Je me suis avancé, hier, avec quelques bataillons, dans la plaine pour reconnaître le dégât ; il n’est pas grand. Ces misérables n’ont brûlé que très peu d’habitations. Leur fuite a été si précipitée qu’ils n’ont détruit que des huttes et des cases. Il n’en coûtera pas six francs pour reconstruire chacune d’elles.

Voilà où en sont nos affaires ; elles deviendront plus brillantes par la suite ; mais il y a encore beaucoup à faire.

Cette lettre devant être mise dans le paquet du général en chef, je me hâte de la terminer.

Remets les tiennes au général Olivier ou au général Pille, mes anciens collègues du Comité, que j’embrasse. Ils me les feront parvenir avec les paquets envoyés par le Premier Consul au général en chef. C’est le moyen le plus sûr et le plus expéditif.

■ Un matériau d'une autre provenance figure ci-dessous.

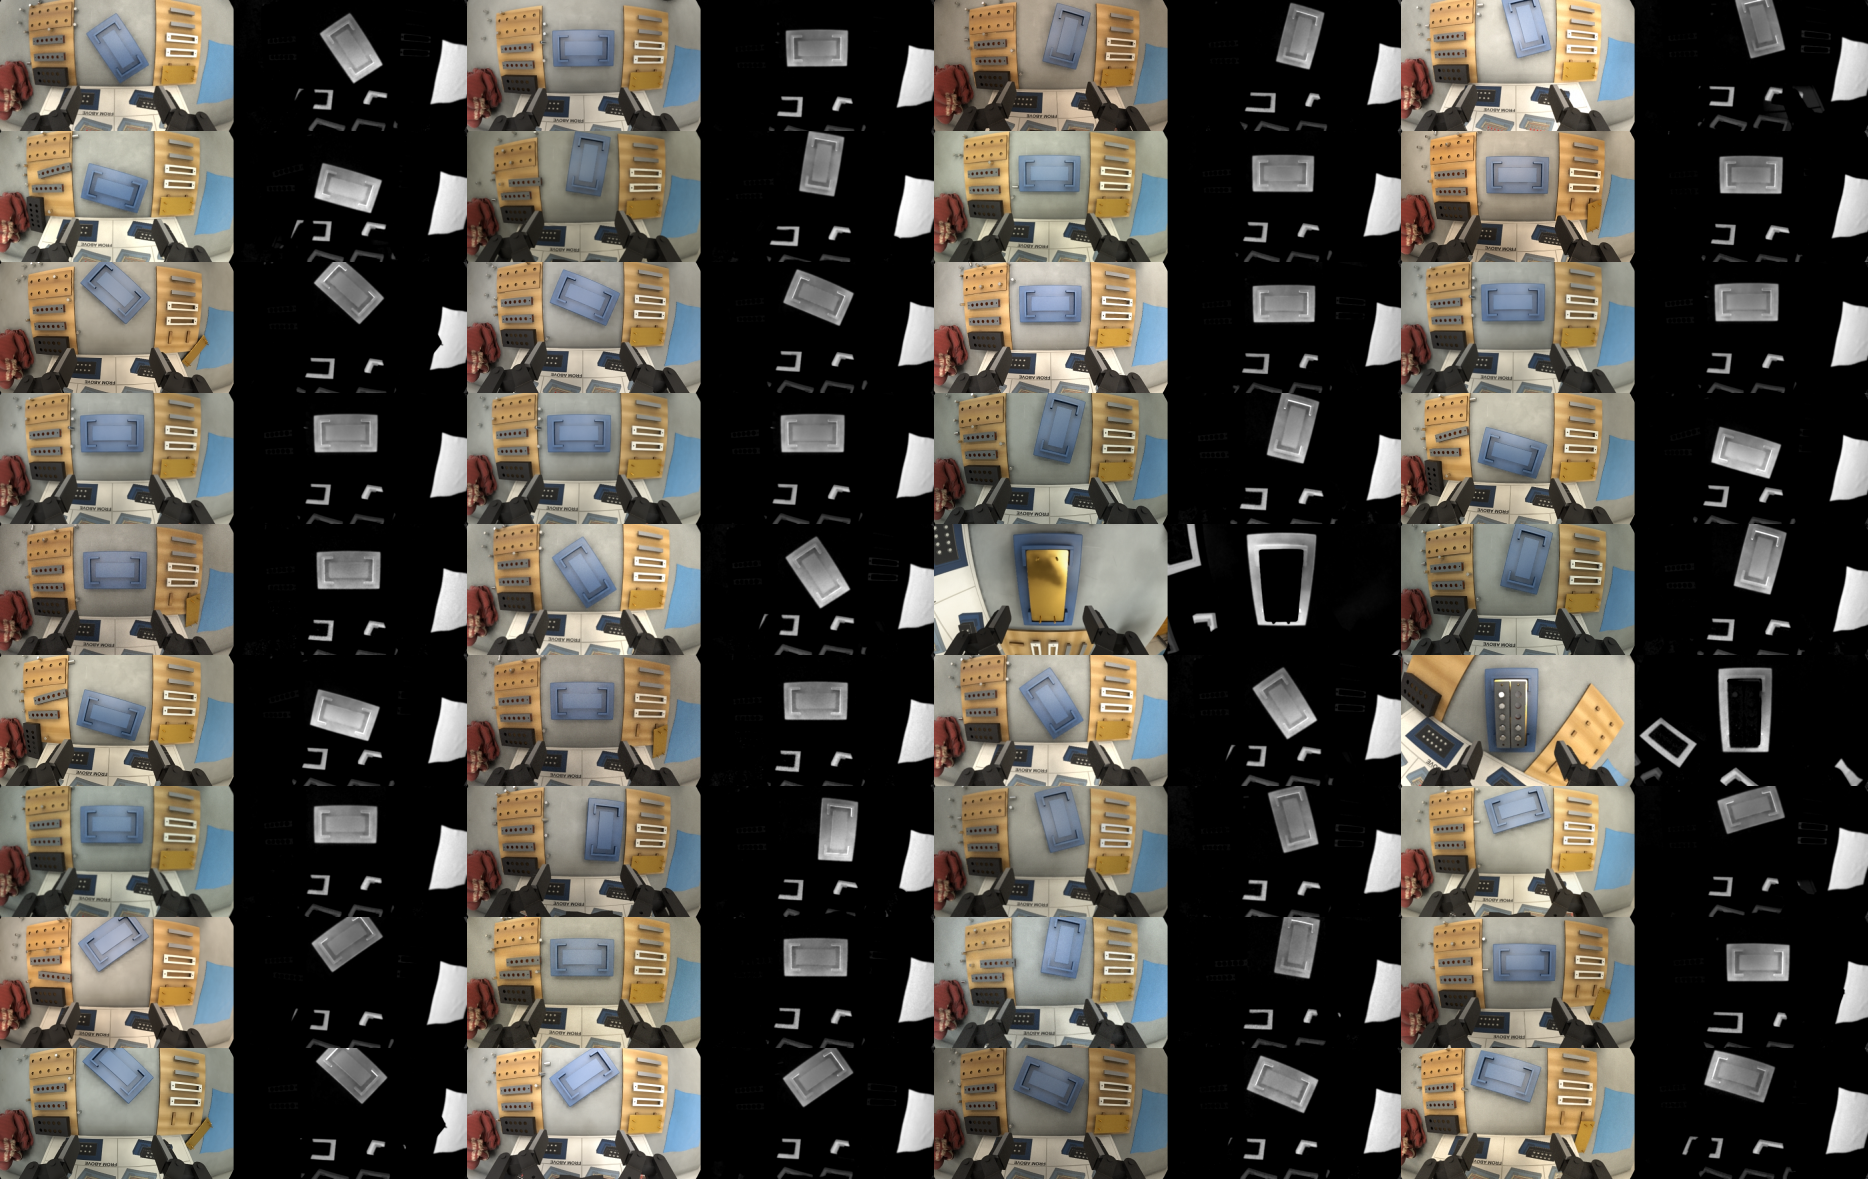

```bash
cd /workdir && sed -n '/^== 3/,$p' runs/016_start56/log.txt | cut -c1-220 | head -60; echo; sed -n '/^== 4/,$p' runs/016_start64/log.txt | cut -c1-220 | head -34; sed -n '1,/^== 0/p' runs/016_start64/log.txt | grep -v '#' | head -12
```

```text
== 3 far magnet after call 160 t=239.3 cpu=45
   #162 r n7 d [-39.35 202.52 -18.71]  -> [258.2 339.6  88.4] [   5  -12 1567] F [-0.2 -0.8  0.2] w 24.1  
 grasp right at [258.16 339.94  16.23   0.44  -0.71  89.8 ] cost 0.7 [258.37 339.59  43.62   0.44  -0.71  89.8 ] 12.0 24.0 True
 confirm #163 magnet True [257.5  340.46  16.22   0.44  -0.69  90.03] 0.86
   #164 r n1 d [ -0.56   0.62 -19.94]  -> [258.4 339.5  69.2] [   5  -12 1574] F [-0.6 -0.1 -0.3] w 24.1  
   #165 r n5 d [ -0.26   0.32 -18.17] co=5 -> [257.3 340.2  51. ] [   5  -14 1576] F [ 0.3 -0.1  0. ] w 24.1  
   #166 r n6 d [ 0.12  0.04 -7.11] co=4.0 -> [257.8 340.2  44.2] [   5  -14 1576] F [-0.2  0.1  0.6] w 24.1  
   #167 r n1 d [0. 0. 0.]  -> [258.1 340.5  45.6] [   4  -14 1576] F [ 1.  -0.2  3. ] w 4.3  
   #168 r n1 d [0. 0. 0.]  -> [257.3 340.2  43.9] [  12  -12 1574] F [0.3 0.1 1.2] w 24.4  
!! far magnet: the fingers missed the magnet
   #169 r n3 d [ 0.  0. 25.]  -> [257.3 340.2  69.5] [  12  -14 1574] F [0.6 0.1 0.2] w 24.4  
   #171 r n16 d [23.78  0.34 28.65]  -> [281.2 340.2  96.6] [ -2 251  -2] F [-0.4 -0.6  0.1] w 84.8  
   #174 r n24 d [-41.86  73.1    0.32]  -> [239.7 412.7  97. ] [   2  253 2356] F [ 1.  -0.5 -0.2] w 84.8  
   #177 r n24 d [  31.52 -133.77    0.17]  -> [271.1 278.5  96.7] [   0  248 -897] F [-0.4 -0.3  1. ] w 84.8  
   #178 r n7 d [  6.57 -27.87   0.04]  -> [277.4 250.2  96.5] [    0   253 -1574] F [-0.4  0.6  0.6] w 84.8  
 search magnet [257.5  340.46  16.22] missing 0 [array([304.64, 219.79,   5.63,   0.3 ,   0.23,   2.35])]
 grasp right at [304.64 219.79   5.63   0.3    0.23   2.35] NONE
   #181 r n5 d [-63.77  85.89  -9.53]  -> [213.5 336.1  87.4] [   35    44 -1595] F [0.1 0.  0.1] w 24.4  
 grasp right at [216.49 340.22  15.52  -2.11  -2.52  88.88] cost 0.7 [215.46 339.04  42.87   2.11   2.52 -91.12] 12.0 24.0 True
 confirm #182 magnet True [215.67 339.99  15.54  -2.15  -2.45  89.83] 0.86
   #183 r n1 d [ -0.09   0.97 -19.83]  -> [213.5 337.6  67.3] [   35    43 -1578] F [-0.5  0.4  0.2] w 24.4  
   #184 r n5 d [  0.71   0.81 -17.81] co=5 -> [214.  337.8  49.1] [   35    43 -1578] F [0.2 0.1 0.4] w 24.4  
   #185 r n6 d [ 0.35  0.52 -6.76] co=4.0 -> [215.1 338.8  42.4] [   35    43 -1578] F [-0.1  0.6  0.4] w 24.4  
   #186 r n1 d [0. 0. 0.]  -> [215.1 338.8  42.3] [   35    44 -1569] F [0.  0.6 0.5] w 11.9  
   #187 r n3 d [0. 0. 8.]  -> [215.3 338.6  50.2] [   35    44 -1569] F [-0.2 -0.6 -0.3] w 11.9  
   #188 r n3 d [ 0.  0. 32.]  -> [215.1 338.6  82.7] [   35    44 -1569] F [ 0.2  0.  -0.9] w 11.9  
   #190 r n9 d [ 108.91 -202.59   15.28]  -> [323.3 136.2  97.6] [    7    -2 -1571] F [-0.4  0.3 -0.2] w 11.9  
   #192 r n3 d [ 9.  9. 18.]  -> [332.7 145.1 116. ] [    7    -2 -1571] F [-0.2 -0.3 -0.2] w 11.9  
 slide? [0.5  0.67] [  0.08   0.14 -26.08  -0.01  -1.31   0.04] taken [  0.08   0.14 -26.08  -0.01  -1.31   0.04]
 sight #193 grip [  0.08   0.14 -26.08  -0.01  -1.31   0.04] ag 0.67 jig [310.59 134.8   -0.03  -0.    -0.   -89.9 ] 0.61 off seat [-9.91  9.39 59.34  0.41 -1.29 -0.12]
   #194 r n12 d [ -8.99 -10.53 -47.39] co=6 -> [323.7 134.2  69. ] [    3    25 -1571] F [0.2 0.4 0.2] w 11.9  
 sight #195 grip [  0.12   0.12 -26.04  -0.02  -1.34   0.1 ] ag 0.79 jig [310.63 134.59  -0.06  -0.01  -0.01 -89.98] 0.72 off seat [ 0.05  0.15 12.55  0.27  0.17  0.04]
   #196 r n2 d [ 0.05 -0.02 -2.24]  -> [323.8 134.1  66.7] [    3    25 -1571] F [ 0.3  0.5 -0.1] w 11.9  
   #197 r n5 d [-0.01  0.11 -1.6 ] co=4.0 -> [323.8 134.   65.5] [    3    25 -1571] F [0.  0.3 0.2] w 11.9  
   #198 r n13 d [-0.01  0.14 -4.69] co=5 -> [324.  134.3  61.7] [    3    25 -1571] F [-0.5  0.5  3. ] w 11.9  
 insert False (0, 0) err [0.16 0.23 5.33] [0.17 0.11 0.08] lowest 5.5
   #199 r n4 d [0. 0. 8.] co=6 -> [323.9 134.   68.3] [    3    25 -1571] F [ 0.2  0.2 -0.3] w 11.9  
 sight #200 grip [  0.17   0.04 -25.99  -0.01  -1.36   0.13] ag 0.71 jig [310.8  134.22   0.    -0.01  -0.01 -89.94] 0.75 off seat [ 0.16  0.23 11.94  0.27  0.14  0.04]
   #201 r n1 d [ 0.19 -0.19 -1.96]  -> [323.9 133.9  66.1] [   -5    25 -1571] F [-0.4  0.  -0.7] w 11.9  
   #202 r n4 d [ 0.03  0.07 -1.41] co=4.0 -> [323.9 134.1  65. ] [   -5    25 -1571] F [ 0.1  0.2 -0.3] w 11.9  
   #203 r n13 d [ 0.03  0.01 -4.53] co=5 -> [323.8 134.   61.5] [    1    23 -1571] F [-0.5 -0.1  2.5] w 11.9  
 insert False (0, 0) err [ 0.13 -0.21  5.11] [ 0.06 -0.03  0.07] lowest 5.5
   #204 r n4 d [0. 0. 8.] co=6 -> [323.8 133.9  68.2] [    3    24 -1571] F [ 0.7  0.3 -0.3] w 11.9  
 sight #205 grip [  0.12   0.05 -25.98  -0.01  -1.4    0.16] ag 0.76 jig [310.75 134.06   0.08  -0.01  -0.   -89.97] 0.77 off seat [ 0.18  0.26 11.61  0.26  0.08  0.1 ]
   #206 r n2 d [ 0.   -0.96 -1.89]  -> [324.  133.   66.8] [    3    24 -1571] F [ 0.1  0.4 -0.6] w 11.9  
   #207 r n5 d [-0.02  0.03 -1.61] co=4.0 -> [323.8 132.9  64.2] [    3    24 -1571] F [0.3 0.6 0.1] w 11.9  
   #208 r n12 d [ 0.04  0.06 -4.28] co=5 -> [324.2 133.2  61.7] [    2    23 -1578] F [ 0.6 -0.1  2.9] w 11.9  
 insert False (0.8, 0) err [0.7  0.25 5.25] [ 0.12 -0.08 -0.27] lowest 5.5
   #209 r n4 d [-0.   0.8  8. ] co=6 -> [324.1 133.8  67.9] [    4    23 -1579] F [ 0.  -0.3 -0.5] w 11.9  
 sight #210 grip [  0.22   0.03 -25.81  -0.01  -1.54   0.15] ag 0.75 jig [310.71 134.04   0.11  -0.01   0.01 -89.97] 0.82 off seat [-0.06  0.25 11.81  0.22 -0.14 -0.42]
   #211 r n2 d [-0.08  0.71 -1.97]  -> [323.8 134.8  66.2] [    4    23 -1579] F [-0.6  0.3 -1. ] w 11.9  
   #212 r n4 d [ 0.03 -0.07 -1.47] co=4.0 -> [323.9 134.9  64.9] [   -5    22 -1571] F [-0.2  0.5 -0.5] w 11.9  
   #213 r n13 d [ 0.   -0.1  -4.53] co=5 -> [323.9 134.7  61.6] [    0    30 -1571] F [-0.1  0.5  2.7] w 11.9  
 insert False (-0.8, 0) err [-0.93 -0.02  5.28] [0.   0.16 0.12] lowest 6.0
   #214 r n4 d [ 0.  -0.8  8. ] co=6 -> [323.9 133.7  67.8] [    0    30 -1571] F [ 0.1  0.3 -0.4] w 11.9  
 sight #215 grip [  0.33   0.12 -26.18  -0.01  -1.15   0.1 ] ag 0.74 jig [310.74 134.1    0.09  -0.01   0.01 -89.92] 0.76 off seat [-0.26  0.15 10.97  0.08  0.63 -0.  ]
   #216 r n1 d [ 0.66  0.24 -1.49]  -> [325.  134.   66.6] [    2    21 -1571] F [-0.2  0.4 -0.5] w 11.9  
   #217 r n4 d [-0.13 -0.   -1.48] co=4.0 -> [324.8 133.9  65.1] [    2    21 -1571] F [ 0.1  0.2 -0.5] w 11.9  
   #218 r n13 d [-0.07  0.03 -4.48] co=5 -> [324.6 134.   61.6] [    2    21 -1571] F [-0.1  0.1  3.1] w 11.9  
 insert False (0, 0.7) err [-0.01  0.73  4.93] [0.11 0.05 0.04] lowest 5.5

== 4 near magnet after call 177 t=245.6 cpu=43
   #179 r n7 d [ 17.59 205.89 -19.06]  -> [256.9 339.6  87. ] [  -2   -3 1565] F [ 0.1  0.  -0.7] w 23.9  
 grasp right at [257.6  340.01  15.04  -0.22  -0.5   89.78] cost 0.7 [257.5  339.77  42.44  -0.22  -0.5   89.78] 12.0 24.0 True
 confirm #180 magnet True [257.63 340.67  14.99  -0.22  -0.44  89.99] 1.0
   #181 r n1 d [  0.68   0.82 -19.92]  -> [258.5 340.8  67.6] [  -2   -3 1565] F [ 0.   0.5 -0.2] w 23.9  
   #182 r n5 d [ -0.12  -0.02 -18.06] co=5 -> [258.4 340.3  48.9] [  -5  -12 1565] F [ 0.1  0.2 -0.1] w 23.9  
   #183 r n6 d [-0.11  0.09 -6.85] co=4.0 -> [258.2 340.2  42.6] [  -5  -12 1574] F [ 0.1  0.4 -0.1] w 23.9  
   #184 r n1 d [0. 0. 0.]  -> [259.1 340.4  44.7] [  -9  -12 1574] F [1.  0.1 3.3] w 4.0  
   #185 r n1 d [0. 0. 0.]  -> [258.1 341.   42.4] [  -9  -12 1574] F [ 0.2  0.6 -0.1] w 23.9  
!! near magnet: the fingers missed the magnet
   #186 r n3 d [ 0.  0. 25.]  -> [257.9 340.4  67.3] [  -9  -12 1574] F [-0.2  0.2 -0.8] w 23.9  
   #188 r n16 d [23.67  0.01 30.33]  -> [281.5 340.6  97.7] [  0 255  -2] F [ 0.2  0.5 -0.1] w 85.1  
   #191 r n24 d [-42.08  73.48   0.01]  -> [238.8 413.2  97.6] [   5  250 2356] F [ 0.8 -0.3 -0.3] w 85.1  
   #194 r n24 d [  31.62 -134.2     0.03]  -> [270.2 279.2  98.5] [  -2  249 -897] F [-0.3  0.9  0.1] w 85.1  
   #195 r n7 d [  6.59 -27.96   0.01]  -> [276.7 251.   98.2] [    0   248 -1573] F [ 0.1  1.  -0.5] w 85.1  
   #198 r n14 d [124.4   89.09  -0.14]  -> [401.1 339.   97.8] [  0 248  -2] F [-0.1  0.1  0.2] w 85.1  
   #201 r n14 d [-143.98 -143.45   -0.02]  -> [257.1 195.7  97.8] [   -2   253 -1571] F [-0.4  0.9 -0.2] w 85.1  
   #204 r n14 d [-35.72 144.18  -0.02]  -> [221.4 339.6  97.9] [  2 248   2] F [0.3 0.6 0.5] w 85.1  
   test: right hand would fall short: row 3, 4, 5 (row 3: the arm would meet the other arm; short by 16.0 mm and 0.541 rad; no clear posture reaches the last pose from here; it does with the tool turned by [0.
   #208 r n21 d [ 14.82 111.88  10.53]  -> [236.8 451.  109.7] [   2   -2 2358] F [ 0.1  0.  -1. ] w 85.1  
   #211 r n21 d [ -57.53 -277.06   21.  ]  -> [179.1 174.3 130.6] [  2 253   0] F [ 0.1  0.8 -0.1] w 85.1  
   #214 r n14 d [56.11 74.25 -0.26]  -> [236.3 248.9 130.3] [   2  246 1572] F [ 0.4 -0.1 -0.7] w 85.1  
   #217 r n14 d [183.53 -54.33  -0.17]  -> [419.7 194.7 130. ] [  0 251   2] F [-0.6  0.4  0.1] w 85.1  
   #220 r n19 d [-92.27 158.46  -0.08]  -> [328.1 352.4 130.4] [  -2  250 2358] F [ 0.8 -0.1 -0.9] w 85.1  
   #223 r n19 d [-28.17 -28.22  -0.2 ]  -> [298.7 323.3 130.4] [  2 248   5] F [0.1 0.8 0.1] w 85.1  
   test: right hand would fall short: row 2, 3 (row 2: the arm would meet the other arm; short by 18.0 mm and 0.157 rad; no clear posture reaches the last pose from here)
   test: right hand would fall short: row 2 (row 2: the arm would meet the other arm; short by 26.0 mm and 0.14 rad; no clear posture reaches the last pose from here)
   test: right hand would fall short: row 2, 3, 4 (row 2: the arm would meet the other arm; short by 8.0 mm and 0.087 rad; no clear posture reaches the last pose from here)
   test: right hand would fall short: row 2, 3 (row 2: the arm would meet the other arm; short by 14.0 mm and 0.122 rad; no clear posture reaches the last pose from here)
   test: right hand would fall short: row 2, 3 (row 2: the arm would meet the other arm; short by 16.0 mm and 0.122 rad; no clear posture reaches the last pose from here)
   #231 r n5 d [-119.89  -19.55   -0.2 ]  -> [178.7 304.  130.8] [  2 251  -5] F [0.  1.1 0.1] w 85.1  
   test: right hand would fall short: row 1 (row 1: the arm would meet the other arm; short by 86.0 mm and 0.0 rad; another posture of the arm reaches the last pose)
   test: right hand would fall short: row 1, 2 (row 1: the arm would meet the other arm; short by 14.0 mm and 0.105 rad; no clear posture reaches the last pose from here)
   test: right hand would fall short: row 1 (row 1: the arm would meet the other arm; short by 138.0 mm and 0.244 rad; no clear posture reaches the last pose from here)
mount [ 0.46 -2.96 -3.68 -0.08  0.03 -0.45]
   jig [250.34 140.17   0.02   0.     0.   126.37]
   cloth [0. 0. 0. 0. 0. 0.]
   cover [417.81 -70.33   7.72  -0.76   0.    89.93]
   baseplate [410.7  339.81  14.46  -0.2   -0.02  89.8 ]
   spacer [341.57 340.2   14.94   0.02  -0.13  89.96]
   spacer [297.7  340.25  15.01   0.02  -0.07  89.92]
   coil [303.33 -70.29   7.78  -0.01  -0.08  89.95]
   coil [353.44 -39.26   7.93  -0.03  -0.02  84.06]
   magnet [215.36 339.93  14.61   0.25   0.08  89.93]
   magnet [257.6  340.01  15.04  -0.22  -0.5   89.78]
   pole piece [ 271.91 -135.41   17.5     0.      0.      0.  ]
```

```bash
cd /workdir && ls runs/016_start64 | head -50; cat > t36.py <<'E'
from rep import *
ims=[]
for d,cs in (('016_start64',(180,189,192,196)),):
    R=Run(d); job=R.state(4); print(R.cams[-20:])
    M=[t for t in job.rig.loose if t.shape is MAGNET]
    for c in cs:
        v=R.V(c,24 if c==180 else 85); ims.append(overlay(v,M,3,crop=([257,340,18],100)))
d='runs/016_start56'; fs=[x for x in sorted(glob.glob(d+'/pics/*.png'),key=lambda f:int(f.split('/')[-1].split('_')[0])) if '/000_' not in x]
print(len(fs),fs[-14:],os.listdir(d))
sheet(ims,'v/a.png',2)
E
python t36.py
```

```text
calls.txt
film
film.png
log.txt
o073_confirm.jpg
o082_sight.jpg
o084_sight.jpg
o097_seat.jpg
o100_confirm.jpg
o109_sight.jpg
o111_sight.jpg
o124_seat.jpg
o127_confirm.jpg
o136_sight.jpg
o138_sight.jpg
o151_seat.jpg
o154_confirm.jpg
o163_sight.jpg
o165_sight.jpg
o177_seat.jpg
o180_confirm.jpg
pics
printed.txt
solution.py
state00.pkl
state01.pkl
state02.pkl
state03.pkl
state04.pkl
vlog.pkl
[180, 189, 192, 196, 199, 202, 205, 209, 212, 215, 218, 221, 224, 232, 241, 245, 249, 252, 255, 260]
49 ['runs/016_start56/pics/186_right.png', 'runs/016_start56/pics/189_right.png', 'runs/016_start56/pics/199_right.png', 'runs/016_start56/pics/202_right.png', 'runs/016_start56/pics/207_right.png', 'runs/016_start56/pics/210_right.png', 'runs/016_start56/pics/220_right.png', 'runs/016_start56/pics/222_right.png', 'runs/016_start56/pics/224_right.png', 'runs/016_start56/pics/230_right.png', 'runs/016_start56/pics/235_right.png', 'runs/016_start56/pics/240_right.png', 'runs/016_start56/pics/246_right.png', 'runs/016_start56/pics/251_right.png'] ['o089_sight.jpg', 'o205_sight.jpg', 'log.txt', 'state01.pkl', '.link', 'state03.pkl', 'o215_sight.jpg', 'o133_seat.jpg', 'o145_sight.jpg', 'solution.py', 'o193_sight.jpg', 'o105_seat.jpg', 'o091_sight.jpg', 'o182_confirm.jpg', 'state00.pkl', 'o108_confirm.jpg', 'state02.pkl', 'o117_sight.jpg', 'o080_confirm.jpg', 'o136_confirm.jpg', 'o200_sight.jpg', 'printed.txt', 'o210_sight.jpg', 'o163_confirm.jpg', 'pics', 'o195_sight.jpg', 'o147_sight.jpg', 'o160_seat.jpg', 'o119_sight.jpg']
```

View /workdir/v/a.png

Au Cap-Français, 26 pluviôse (15 février 1802).

Un aviso m’a apporté tes lettres des 20, 24 et 29 frimaire. Celle du 29 était numérotée 1. J’ai profité du retour de ce bâtiment pour l’écrire. C’est ma deuxième lettre. La corvette la Diligente part demain, avec celle-ci, qui est la troisième.

La chaleur est très supportable ; il est vrai que nous sommes encore dans ce qu’on appelle l’hivernage, c’est juin en France. Avec des ménagemens on peut se porter à Saint-Domingue aussi bien qu’en Europe.

Nous entrons demain en campagne[2] ; j’ai de la besogne

  1. Ils étaient élevés en France, à l’Institut Colonial. Le Premier Consul avait eu la généreuse pensée de les envoyer à leur père, avec le directeur de cet Institut, porteur d’une lettre de Bonaparte à Toussaint. La lettre fut remise trop tard pour empêcher la rébellion.
  2. Les 10 500 Français arrivés avec Leclerc avaient été renforcés par 3 800 soldats amenés de Toulon (contre-amiral Gantheaume, quatre vaisseaux, une frégate, une corvette, une flûte) et de Cadix (contre-amiral Linois ; trois vaisseaux, trois frégates). Le capitaine-général, maître des villes de la côte, voulut en finir avec l’armée de Toussaint, retranchée dans les mornes. Il prépara une attaque concentrique, en faisant marcher vers Ennery, du nord au sud, les divisions Hardy, Desfourneaux et Rochambeau, pendant que Boudet, venu de Port-au-Prince, marcherait du sud au nord. Le mouvement enveloppant était complété au nord-est par Debelle et la brigade Humbert, détachée de la division Desfourneaux.